Share your dilemmas and get honest opinions from other Mumsnetters.

SIL knowingly took DD out in her pjs

485 replies

pollydolly09 · 05/03/2023 09:56

DD (2years) normally spends one day of the week with SIL. The night before she had spent at my mums who didn't have any clothes for her to get her dressed in the morning, but knew SIL had some as she checked with her beforehand.

Later in the day, SIL posted a picture of DD in a coffee shop. DD was in her pjs. I asked SIL why she was still in pjs and she said she didn't know she wasn't dressed when she picked her up as she already had her coat on and they went out straight away.

I asked my mum what happened during pick up. She said she apologised for not getting DD dressed in the morning, she didn't have any spare clothes but knew SIL did so thought she would get DD ready before taking her out.

So either my mum is lying or SIL is.

Besides the point, you can tell what a child is wearing underneath their coat. DD's coat goes to just above her thighs. SIL would have been able to see her pj bottoms.

Mentioned this to DH who said he'd speak to SIL, but I don't think he has yet otherwise he would have informed me of the outcome of her conversation.

I've also now made a point of getting DD fully dressed before she goes to SIL. DH normally drops her off first thing, before she's even had breakfast, so she isn't dressed as SIL will dress her before going out (well I thought so anyway).

So AIBU to think that SIL knew DD was in her pjs and took her out anyway?

This happened a week ago, but I can't get it off my mind. I don't know if I should just let it go, but it just makes me so angry that my poor baby was taken out looking unkempt.

OP posts:
SeasonFinale · 05/03/2023 16:56

She is 2. So what.

bussteward · 05/03/2023 17:04

SeasonFinale · 05/03/2023 16:56

She is 2. So what.

Well, it’s a gateway drug, isn’t it. First it’s pyjamas in a cafe. Then it’s having fun in the park. Next it’s kicking off her shoes to climb a tree. She’ll end up in the school playground, playing hopscotch with her tie askew, leading a game of jump rope with her shirt untucked. Having – whisper it – fun.

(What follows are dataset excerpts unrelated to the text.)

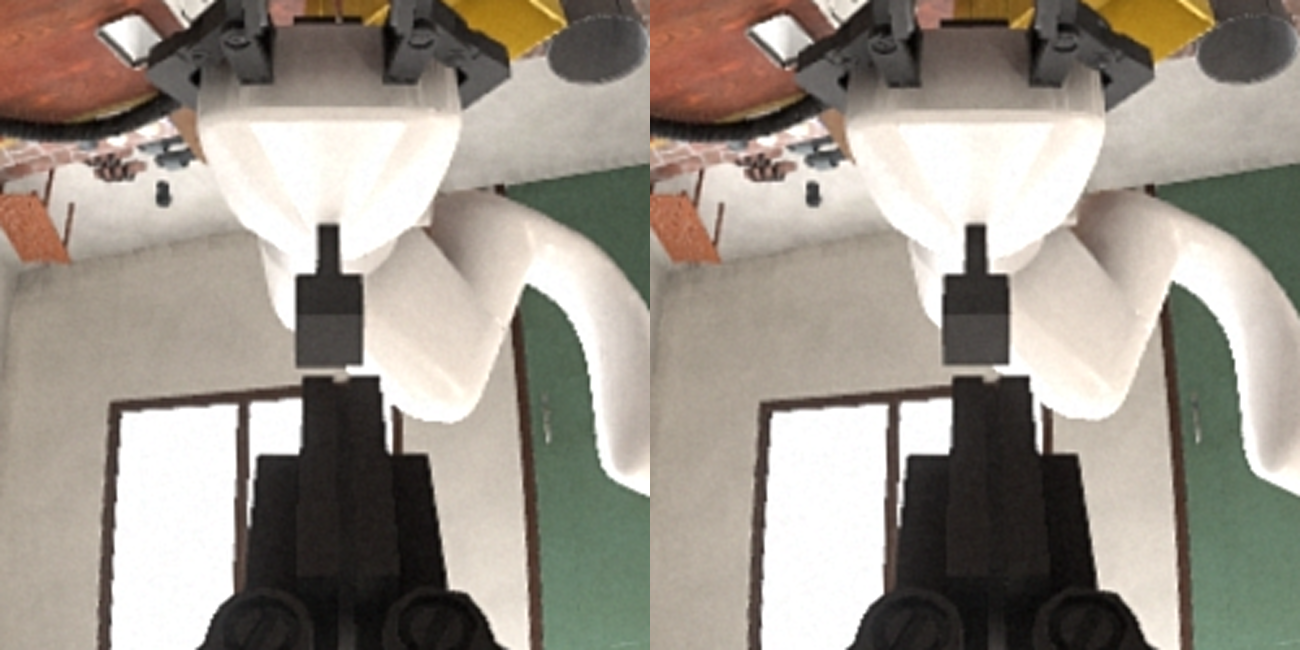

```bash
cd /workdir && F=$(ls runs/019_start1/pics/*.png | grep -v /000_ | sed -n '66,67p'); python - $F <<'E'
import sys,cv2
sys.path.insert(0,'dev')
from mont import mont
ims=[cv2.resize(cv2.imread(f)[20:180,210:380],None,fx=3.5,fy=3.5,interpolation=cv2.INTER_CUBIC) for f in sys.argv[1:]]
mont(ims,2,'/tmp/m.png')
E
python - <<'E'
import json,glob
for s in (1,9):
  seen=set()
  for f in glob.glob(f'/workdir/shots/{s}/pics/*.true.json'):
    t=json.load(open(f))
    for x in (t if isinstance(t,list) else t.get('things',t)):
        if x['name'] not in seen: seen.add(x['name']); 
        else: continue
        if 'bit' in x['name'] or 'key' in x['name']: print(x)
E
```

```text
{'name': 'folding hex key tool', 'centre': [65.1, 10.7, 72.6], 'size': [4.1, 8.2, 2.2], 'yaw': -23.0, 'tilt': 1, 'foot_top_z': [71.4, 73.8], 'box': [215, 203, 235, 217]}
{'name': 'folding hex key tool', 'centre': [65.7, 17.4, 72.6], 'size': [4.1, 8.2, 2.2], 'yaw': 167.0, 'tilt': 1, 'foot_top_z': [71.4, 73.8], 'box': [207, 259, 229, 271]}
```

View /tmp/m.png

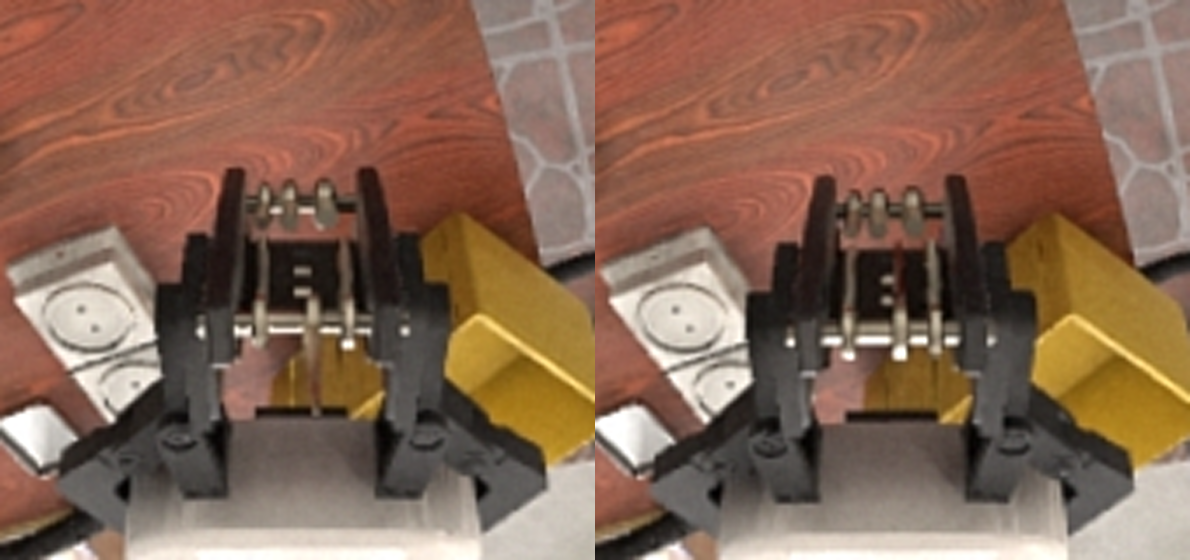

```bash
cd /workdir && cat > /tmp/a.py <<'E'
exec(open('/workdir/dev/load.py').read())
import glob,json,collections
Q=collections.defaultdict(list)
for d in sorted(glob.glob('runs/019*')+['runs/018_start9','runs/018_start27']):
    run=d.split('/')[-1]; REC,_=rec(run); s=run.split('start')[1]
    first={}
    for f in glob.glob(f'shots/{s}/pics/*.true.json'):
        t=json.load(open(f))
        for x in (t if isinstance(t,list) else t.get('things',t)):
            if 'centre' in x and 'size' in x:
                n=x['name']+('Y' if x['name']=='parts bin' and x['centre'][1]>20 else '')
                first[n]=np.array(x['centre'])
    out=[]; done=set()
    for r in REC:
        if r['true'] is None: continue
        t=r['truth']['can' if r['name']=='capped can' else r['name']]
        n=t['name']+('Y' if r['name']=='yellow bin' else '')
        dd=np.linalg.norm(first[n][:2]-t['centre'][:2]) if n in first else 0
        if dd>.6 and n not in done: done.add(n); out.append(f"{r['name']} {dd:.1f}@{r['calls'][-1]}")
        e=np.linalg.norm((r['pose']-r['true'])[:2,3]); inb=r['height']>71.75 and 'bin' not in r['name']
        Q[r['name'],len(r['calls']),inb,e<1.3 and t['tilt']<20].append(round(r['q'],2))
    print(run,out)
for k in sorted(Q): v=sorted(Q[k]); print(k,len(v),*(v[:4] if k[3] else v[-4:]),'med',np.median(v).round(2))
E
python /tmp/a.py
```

MidgeHardcastle · 05/03/2023 17:15

You seem a bit obsessed with close relatives 'lying' to you. Myself I would immediately think that there was a bit of miscommunication or both of them thought it was no big deal. Honestly, you will give yourself an ulcer thinking the worst of people all the time.

As an aside, dress and breakfast your child before sending them off, I'm sure you would make an effort for nursery or childminder. Maybe sil just thinks that as your own parenting isn't regimented you wouldn't see the pjs thing as a problem. And don't let dh call her ffs!

GotABeatForYouMama · 05/03/2023 17:17

bussteward · 05/03/2023 17:04

Well, it’s a gateway drug, isn’t it. First it’s pyjamas in a cafe. Then it’s having fun in the park. Next it’s kicking off her shoes to climb a tree. She’ll end up in the school playground, playing hopscotch with her tie askew, leading a game of jump rope with her shirt untucked. Having – whisper it – fun.

My (then), 5 year old DD was in deep. Bright green t-shirt, bright blue shorts and (because she couldn't make up her mind what to wear on her feet), 1 hi-top and 1 trainer, all because I took her to the corner shop in her pj's. The shame.

Ladyofthesea · 05/03/2023 17:18

Regardless of my opinion of the situation: if you don't like or trust the childcare given to you then don't use it.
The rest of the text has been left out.